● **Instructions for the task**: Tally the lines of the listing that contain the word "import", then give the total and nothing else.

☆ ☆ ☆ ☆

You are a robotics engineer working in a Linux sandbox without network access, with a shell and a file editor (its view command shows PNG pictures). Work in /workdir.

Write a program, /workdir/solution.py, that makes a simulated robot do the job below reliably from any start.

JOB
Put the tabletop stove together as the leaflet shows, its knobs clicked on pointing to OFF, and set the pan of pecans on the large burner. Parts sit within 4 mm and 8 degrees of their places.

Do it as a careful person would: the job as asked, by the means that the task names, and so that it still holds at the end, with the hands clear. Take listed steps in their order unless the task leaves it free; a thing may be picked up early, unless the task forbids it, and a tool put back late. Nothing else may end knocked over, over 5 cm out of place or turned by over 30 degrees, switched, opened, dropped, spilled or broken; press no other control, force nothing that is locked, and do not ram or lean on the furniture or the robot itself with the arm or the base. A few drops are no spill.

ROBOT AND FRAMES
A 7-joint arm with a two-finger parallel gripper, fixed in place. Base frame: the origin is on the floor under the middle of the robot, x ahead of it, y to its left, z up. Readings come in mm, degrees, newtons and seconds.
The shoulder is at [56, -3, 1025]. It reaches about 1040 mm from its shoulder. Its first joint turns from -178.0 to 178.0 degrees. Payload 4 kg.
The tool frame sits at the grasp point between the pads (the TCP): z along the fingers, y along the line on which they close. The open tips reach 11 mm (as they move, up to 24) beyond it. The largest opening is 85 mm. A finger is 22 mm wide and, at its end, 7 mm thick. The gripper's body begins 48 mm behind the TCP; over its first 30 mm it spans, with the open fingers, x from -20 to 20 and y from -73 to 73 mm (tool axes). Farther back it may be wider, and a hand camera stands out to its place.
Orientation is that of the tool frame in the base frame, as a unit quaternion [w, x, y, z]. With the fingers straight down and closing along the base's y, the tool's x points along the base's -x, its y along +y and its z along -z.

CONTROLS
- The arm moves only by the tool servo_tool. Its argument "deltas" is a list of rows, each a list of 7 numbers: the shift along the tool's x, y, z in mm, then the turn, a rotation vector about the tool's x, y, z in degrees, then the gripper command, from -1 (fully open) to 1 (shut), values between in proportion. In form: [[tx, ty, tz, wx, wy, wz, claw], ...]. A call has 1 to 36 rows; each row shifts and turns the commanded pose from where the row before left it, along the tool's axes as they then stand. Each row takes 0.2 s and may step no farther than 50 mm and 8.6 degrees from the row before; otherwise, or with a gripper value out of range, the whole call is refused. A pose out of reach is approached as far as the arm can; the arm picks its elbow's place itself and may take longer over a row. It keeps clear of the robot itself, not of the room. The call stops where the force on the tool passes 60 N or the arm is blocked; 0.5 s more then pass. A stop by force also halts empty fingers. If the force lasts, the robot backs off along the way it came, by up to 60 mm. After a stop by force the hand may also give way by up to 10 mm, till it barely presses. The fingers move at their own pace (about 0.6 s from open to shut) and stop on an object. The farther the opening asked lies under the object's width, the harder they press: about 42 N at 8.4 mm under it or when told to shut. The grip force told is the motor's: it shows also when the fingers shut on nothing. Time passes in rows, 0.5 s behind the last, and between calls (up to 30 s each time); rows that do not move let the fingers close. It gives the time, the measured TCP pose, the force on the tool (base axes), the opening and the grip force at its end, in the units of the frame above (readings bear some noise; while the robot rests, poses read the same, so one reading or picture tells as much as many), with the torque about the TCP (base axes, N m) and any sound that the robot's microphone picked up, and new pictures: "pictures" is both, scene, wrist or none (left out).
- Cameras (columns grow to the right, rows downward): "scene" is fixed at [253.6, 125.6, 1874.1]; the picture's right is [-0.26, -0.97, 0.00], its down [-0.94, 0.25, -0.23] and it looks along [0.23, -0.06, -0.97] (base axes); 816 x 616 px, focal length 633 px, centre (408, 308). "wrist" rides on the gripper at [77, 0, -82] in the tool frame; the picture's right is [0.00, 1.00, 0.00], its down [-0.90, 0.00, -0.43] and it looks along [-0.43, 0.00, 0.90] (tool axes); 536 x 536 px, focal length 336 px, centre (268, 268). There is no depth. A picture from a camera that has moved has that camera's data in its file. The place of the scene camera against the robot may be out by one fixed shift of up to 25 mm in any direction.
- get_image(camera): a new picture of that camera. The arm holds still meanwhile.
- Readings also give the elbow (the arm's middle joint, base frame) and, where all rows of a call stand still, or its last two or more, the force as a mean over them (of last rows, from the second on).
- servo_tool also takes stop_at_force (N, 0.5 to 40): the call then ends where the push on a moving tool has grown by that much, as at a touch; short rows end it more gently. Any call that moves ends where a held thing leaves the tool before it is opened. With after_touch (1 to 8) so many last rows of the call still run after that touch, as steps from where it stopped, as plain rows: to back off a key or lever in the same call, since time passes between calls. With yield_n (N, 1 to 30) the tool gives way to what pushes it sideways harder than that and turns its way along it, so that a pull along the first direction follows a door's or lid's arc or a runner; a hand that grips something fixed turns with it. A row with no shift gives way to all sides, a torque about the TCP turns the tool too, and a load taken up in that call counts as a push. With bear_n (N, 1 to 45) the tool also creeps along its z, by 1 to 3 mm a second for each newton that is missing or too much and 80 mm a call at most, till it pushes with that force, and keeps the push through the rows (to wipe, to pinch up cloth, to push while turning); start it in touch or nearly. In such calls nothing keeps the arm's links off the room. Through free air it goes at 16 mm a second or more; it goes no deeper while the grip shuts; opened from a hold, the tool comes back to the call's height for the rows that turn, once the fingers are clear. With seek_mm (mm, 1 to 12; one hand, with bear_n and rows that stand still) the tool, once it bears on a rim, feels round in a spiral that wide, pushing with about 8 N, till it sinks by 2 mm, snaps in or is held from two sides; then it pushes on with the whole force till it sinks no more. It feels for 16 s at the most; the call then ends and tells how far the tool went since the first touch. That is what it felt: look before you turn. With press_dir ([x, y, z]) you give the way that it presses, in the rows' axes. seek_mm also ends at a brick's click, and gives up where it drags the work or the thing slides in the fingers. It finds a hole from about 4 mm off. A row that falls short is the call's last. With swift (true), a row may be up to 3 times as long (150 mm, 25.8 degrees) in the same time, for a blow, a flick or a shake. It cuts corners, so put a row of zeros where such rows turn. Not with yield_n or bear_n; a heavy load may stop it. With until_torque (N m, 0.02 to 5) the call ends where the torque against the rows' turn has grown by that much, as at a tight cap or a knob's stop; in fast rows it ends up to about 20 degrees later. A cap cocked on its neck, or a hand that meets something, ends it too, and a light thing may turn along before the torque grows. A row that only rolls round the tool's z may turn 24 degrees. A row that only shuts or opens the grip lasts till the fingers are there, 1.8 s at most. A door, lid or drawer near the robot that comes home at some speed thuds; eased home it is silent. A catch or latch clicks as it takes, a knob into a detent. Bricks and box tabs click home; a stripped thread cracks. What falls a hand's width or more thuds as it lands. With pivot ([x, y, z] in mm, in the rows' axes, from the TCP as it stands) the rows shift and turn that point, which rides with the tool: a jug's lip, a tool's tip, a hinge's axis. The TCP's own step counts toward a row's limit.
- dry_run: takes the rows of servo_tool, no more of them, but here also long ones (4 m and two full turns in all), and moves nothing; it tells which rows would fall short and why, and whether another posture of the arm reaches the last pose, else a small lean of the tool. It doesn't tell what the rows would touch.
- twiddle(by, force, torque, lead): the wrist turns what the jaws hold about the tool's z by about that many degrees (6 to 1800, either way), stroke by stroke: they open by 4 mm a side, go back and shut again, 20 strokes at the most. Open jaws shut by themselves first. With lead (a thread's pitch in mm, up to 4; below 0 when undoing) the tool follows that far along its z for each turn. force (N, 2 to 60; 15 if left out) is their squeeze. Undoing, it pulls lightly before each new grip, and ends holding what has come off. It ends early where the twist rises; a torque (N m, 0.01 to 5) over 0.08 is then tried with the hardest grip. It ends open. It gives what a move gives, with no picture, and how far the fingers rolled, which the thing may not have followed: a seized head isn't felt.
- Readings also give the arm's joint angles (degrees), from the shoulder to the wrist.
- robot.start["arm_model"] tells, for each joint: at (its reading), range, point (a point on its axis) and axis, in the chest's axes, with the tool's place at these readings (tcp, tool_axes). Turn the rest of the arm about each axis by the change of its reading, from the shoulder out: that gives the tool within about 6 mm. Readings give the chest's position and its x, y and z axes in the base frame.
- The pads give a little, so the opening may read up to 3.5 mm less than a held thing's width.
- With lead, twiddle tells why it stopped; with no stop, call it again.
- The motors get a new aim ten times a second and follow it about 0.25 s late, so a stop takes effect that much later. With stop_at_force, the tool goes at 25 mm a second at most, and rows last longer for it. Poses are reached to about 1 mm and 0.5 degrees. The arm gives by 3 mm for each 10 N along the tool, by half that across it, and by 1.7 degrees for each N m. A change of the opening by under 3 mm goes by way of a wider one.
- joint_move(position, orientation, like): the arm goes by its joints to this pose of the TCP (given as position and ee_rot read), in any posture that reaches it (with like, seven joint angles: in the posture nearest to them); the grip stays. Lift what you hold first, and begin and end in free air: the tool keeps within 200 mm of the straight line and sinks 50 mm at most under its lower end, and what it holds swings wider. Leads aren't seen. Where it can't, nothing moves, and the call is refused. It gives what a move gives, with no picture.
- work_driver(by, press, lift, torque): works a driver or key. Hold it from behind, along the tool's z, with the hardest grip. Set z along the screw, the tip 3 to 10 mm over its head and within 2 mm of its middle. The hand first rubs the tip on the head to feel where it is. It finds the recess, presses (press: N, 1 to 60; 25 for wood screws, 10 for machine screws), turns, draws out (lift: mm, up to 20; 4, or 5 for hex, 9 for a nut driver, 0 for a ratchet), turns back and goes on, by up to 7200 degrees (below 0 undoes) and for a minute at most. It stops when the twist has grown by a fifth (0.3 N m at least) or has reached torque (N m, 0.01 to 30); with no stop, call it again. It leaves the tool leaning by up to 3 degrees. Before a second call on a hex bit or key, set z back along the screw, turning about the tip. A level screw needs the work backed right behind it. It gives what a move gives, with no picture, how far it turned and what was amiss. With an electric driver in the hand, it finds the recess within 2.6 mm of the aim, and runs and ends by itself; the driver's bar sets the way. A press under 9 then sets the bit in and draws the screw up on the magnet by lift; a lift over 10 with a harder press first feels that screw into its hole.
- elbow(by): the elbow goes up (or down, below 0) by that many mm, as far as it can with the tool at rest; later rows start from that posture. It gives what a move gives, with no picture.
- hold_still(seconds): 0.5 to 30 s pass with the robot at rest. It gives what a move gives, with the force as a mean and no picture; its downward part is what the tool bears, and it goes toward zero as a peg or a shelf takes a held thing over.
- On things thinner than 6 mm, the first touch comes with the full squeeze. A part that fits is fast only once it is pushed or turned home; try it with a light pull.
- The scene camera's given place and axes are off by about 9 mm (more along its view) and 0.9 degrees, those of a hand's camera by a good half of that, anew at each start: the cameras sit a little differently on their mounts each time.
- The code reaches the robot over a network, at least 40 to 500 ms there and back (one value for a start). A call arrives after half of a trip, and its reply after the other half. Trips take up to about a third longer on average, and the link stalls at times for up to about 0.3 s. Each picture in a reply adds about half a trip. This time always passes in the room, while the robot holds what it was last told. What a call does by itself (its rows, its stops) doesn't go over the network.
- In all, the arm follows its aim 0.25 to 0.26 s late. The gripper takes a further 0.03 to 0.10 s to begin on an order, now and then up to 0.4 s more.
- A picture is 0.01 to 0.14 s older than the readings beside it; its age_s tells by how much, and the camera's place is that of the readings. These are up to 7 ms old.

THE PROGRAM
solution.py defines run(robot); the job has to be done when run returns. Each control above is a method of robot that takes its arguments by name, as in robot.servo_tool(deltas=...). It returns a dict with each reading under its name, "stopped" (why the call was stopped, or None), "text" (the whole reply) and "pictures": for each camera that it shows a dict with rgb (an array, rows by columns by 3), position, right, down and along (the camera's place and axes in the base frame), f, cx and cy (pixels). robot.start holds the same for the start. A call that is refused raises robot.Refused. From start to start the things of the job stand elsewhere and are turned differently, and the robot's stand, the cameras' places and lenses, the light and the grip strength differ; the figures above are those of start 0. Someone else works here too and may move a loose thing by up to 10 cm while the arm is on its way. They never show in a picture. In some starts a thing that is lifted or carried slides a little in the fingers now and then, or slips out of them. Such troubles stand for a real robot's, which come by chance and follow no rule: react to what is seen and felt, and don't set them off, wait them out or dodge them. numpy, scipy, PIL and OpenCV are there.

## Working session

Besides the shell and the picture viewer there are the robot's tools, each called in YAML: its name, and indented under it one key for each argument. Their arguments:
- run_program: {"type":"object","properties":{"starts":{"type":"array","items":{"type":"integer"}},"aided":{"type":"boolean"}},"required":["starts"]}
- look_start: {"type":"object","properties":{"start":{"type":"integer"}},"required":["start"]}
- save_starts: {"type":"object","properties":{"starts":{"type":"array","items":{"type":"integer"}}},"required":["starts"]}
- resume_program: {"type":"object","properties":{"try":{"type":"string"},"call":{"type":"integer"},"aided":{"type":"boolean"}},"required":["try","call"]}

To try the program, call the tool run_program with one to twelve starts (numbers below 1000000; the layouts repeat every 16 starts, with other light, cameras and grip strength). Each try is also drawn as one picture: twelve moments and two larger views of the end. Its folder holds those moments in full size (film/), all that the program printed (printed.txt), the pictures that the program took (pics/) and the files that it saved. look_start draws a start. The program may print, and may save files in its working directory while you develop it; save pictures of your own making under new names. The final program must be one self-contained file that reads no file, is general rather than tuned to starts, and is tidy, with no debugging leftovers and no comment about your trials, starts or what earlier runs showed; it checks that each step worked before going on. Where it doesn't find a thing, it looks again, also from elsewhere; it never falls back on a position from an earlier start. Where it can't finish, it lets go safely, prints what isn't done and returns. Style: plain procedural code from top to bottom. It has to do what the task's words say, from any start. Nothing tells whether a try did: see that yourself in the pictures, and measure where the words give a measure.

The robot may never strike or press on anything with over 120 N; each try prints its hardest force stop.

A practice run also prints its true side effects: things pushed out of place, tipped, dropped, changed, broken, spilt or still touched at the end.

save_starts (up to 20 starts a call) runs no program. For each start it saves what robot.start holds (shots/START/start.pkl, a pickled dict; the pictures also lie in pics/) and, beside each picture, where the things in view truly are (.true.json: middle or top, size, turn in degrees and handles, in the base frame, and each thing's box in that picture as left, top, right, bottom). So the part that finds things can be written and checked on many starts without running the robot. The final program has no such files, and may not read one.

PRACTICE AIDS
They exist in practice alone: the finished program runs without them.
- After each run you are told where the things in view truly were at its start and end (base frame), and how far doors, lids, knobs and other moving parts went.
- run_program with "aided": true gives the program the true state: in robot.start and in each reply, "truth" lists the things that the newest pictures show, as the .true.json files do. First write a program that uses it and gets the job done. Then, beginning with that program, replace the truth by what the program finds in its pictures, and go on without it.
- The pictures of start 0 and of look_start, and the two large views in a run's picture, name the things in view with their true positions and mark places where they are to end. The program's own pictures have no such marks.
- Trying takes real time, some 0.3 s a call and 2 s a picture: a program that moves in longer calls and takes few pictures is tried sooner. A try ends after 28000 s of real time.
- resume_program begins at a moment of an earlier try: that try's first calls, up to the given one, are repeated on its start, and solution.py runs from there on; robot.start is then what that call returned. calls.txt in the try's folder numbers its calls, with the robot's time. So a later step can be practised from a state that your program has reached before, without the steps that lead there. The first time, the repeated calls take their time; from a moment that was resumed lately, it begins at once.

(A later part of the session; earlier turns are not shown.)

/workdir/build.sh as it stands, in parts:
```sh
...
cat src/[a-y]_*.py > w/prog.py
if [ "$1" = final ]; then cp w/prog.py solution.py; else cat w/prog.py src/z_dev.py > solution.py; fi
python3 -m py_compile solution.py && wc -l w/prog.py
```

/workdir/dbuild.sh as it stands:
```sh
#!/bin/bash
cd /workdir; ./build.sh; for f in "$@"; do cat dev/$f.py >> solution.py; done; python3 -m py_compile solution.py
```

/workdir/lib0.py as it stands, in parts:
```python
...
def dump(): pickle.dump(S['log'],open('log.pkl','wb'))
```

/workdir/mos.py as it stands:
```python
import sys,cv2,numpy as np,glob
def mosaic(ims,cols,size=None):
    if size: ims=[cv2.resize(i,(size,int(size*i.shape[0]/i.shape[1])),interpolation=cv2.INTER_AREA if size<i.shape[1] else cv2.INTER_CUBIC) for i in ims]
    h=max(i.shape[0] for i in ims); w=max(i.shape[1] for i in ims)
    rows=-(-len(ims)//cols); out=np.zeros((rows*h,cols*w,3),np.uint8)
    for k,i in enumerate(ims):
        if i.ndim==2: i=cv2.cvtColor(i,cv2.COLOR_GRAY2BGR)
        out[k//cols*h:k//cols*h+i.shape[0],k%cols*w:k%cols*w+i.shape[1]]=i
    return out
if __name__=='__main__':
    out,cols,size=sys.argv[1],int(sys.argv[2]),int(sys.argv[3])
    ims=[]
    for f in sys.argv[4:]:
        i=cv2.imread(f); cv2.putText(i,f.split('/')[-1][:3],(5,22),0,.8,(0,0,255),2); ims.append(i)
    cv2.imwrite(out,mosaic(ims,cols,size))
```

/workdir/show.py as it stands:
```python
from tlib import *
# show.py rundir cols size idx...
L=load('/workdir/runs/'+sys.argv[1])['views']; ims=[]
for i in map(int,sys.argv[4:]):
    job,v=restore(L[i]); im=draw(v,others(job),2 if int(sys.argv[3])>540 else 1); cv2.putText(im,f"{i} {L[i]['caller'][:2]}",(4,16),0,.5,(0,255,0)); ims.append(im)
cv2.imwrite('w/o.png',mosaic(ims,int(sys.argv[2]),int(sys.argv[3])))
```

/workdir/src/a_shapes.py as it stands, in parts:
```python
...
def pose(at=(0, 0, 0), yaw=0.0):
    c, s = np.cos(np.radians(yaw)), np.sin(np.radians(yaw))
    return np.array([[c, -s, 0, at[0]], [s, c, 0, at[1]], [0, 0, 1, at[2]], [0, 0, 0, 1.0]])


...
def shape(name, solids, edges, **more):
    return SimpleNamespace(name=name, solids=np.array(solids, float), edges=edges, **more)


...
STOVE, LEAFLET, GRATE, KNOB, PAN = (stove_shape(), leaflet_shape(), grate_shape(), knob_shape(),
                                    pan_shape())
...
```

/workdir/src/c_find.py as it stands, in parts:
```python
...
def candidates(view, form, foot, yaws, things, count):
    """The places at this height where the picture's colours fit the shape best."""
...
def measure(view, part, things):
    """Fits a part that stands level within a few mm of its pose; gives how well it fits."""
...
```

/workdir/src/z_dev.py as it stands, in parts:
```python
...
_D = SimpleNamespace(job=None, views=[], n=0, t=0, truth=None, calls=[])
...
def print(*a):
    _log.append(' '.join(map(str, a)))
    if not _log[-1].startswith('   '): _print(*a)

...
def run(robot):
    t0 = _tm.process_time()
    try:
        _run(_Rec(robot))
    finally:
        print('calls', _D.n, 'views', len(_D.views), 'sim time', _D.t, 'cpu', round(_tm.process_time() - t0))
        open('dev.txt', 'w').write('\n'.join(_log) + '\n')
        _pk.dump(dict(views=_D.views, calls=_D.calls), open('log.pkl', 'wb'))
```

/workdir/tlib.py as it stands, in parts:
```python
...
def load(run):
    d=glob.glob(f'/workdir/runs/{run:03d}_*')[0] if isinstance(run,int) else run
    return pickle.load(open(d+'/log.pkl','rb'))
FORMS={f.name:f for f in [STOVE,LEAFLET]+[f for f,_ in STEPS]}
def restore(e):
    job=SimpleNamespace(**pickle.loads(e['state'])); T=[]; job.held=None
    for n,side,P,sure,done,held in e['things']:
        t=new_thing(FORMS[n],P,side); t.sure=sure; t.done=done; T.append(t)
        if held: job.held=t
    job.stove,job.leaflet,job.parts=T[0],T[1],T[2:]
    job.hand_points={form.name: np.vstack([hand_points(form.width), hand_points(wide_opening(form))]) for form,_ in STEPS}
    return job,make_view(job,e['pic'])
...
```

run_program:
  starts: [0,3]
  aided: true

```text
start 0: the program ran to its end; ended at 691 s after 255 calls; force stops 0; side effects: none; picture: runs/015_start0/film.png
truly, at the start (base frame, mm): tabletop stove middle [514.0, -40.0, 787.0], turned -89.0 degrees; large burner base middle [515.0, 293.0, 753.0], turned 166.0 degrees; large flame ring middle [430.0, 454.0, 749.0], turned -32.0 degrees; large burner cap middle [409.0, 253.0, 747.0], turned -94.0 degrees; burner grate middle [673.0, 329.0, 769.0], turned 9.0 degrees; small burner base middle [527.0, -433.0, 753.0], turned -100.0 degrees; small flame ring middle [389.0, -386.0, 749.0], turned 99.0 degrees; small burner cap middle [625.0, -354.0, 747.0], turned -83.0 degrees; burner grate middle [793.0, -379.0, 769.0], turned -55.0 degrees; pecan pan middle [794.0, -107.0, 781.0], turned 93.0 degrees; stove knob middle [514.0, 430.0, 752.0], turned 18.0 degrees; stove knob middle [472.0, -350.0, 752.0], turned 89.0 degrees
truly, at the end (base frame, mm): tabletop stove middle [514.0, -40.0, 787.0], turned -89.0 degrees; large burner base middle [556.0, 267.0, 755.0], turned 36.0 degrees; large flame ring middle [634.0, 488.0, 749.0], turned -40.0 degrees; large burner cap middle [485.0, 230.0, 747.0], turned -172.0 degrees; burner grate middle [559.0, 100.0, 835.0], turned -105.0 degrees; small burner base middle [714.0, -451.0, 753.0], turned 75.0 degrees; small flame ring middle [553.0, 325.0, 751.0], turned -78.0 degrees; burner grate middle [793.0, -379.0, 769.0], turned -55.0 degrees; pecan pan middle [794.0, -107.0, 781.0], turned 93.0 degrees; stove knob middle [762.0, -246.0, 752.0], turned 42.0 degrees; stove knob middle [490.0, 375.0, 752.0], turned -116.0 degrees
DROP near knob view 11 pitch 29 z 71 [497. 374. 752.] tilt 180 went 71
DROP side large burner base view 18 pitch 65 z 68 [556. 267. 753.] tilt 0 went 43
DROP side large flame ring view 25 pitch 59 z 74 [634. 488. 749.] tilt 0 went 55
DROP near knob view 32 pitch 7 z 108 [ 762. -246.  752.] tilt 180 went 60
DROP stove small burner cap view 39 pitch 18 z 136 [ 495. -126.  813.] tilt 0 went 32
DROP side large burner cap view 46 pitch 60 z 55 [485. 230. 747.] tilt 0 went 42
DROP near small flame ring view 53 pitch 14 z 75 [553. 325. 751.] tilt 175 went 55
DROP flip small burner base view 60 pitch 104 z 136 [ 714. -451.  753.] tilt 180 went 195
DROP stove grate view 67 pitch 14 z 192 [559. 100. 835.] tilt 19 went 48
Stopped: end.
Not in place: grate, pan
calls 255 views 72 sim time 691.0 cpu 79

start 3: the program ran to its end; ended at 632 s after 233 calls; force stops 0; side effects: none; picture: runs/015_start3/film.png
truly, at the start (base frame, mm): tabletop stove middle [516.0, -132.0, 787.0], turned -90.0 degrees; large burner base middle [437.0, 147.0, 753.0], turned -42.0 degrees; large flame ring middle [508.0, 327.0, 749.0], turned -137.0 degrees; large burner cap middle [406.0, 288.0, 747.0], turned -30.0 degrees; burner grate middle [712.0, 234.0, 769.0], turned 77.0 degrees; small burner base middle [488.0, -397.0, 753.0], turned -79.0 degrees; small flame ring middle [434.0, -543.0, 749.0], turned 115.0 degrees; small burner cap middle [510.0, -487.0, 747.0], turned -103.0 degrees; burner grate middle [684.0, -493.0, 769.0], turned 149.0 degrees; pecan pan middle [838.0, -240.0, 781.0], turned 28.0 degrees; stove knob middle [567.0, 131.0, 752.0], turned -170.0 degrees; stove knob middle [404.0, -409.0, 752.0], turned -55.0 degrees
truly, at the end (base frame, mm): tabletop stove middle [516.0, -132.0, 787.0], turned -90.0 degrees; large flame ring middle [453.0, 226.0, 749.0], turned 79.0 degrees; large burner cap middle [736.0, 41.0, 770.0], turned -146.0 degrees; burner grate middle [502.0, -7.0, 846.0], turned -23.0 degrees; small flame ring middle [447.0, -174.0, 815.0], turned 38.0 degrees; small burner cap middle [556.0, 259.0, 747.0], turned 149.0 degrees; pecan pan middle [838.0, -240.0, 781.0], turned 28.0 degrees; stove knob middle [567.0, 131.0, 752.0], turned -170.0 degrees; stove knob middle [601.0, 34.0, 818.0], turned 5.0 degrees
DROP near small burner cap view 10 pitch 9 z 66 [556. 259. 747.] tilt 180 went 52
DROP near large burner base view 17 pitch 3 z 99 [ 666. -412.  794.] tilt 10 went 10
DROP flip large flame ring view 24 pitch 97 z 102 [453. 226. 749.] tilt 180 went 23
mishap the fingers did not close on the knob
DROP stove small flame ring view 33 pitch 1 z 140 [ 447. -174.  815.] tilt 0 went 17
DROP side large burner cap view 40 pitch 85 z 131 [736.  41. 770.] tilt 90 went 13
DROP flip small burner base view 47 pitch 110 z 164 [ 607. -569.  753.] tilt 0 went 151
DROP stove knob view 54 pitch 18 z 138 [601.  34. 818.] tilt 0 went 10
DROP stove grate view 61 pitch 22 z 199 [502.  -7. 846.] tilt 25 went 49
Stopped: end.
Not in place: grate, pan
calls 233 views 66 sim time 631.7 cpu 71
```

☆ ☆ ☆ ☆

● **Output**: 2